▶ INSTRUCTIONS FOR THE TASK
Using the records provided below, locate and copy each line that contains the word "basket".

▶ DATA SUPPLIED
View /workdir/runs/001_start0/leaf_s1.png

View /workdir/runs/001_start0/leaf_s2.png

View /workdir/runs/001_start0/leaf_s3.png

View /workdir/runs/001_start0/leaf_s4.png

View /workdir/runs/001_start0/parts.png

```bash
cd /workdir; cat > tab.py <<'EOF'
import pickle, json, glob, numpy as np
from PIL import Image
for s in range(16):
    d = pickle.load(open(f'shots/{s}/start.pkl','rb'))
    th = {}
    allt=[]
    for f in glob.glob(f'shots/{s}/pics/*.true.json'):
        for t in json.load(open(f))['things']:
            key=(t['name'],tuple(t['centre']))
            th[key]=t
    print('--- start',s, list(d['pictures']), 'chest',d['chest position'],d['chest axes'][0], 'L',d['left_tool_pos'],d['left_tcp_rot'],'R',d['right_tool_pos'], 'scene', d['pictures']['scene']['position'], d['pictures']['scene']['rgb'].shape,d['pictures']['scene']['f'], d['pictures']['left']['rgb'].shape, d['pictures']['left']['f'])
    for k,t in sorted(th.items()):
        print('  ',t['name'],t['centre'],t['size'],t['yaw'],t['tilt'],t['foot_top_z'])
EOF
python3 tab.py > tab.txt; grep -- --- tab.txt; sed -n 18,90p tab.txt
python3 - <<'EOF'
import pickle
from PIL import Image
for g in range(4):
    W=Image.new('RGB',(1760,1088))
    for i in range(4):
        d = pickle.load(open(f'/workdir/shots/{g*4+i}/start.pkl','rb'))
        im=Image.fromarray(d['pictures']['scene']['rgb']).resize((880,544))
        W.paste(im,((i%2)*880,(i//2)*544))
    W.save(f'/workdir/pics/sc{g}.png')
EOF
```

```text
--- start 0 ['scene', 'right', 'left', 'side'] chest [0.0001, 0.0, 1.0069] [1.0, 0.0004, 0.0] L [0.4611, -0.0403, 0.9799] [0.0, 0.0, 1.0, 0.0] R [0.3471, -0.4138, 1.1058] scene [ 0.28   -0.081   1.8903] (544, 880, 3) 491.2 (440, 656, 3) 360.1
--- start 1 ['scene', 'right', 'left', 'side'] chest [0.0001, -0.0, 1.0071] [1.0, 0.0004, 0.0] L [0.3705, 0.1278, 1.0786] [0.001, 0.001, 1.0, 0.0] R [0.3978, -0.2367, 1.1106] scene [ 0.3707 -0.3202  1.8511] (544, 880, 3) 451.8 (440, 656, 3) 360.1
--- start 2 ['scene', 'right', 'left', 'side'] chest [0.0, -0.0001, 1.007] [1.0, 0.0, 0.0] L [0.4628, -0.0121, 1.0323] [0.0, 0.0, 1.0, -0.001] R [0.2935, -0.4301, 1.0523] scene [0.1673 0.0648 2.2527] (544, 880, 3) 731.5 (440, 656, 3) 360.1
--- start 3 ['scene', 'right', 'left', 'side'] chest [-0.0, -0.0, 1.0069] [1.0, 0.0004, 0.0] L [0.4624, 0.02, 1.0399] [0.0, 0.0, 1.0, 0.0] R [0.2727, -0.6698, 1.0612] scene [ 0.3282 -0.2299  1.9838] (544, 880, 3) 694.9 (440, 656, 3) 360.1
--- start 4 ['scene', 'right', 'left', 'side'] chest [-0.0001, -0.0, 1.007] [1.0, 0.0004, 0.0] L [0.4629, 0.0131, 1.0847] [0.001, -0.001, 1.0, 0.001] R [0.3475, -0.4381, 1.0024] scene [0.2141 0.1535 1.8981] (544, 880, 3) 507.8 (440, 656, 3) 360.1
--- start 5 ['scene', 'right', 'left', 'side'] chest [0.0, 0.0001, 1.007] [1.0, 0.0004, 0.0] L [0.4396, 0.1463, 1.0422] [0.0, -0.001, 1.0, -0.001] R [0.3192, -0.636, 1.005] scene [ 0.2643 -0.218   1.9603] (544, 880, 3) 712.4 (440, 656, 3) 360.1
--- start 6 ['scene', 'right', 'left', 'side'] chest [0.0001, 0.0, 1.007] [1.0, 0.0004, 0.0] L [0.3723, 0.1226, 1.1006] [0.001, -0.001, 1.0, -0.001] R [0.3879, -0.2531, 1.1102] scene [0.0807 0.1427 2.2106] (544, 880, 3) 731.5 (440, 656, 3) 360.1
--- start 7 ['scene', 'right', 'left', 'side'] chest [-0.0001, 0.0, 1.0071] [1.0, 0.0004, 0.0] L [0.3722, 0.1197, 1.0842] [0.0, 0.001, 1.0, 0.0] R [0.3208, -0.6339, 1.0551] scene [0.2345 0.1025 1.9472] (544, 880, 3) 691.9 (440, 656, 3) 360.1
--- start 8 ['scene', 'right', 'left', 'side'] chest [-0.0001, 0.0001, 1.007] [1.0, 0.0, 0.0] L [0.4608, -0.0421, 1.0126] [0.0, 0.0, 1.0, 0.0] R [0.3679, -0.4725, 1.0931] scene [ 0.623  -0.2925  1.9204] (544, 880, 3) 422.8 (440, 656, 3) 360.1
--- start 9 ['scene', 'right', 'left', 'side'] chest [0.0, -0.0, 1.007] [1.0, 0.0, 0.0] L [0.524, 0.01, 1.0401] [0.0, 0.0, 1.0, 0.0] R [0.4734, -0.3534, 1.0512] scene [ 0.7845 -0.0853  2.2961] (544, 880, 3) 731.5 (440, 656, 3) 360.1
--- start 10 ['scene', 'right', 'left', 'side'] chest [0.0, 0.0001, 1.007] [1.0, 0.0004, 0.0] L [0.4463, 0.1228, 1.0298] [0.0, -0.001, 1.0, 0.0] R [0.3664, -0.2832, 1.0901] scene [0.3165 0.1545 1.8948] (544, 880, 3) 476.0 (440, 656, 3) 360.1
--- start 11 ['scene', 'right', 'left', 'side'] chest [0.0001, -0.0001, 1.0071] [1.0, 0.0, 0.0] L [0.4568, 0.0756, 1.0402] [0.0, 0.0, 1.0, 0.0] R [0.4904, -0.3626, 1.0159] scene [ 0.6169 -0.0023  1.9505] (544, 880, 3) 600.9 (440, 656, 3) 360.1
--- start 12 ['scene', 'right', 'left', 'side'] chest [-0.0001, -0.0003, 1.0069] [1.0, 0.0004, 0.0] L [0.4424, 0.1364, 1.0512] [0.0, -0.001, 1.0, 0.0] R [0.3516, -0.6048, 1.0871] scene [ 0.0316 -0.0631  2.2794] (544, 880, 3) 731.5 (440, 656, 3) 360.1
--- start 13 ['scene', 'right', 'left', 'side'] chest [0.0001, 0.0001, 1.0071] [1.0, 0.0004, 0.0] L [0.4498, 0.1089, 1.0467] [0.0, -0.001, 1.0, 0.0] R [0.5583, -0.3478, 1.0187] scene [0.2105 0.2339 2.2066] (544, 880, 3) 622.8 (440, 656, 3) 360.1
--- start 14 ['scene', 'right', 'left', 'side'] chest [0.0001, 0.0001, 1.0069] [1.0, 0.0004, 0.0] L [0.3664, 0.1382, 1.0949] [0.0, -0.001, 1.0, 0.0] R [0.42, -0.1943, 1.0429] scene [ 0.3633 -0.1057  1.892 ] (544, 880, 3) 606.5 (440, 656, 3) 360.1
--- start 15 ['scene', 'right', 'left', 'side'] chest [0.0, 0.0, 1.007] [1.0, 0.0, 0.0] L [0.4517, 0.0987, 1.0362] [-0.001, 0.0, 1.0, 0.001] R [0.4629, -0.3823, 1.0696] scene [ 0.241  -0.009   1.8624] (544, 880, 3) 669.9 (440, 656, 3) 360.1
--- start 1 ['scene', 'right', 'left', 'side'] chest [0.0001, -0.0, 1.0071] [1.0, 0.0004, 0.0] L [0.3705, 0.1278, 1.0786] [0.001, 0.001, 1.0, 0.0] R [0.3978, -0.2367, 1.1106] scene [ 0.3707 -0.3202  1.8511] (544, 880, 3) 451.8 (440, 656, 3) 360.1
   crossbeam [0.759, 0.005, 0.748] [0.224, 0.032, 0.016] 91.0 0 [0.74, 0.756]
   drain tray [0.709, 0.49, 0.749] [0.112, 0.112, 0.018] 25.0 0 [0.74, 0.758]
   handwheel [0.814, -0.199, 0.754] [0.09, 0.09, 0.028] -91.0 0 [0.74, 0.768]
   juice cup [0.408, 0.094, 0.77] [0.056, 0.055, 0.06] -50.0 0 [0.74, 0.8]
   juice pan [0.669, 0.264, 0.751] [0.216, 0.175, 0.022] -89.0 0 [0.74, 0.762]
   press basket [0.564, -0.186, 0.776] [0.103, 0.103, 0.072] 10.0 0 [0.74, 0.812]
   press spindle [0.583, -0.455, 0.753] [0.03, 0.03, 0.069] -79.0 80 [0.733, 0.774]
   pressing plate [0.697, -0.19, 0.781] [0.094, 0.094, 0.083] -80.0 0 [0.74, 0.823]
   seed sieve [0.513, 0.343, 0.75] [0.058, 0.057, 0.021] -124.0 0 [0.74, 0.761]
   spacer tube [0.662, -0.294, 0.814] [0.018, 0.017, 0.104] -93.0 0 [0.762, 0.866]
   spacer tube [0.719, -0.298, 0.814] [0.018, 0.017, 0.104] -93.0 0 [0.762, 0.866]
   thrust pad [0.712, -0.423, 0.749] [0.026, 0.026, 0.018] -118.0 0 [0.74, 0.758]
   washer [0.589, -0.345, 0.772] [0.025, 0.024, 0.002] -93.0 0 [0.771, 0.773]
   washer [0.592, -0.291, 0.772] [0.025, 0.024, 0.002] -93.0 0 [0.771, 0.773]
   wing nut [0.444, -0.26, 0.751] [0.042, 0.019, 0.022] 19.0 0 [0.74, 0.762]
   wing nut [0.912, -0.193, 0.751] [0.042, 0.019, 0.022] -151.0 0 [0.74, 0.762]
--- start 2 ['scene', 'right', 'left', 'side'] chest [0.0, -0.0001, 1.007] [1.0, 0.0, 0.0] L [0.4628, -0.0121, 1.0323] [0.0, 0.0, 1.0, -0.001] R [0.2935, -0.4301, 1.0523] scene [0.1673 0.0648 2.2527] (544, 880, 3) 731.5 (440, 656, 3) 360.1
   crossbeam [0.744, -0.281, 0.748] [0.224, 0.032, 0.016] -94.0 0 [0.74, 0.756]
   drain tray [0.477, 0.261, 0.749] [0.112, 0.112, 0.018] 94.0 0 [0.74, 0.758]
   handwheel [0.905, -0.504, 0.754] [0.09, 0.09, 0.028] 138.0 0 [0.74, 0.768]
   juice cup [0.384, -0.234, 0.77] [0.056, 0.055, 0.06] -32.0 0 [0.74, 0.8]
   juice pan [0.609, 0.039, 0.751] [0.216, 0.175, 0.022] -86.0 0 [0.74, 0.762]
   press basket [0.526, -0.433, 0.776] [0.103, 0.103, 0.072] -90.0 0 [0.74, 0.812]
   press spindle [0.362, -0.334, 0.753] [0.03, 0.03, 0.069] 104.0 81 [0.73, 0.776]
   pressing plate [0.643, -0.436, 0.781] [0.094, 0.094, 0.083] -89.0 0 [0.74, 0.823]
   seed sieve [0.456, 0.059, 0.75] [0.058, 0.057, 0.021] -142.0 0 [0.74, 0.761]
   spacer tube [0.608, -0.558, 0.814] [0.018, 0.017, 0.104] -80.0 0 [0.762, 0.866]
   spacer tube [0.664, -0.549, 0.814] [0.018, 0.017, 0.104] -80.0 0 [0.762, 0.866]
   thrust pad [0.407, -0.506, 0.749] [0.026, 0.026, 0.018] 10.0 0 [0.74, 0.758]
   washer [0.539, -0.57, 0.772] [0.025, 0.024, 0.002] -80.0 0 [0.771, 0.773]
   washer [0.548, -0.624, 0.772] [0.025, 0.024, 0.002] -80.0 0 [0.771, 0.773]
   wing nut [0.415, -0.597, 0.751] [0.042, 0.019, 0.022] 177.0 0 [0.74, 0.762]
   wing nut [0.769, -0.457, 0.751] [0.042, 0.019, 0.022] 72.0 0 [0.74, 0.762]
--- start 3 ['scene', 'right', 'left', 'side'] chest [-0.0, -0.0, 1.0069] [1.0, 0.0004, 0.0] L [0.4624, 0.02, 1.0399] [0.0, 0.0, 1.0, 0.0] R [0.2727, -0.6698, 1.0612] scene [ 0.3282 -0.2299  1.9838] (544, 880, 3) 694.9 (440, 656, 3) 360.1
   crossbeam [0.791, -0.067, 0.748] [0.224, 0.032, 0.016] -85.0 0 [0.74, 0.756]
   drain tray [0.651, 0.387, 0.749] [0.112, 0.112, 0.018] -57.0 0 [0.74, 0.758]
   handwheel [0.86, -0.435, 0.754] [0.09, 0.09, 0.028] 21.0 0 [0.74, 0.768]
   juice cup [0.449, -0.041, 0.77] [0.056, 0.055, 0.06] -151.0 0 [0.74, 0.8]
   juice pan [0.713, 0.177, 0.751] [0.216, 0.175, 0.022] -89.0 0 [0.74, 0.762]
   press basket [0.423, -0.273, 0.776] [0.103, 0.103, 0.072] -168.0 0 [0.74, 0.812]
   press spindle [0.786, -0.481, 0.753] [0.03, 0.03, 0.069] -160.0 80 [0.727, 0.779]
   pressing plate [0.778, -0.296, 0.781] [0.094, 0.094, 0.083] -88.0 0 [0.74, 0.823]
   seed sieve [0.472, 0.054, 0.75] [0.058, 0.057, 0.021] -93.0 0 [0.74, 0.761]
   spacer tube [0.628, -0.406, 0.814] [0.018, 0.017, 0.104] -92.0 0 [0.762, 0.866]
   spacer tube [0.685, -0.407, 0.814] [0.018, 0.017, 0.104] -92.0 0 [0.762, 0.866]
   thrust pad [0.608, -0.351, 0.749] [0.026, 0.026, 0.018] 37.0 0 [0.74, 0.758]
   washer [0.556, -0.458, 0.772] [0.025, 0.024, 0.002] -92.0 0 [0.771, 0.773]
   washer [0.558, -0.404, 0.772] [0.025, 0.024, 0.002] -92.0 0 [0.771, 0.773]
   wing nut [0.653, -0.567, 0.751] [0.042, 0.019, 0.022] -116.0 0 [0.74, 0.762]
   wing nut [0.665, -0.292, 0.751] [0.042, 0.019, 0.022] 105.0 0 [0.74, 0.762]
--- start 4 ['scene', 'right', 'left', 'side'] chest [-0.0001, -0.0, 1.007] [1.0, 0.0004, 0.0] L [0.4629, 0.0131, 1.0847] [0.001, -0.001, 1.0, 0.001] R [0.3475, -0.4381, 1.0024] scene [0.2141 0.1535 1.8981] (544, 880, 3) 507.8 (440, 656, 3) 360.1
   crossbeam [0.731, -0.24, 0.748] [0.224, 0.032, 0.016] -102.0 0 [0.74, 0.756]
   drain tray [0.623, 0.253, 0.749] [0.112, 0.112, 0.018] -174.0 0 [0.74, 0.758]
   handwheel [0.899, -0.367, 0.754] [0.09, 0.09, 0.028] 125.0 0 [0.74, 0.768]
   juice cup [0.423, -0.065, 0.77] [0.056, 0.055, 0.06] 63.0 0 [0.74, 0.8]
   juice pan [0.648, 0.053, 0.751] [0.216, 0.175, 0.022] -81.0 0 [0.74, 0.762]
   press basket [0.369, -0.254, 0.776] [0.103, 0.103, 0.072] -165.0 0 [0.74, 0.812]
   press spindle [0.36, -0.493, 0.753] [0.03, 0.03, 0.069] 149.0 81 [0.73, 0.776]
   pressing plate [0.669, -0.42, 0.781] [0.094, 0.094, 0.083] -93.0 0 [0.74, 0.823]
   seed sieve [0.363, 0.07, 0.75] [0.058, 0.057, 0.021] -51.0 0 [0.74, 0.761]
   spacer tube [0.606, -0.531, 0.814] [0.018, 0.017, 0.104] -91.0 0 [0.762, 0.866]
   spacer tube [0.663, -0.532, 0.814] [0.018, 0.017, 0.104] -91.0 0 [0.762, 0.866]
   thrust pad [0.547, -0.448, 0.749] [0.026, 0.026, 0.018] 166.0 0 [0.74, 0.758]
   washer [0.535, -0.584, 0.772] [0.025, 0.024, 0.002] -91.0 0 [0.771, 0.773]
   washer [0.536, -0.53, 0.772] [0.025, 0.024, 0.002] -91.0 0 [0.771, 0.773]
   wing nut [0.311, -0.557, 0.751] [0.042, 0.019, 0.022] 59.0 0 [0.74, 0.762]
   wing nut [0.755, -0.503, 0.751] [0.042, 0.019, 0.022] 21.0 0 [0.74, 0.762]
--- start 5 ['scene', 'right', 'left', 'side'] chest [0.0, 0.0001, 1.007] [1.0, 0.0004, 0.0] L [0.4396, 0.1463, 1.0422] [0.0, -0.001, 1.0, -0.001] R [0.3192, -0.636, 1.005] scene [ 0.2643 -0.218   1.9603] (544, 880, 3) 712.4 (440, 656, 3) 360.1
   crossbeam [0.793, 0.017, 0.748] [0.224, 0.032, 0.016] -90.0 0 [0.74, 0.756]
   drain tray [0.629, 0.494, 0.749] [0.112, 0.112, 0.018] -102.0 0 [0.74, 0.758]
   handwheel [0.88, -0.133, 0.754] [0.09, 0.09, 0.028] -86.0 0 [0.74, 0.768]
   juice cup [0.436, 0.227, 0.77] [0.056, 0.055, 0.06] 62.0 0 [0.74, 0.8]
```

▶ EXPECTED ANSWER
   press basket [0.564, -0.186, 0.776] [0.103, 0.103, 0.072] 10.0 0 [0.74, 0.812]
   press basket [0.526, -0.433, 0.776] [0.103, 0.103, 0.072] -90.0 0 [0.74, 0.812]
   press basket [0.423, -0.273, 0.776] [0.103, 0.103, 0.072] -168.0 0 [0.74, 0.812]
   press basket [0.369, -0.254, 0.776] [0.103, 0.103, 0.072] -165.0 0 [0.74, 0.812]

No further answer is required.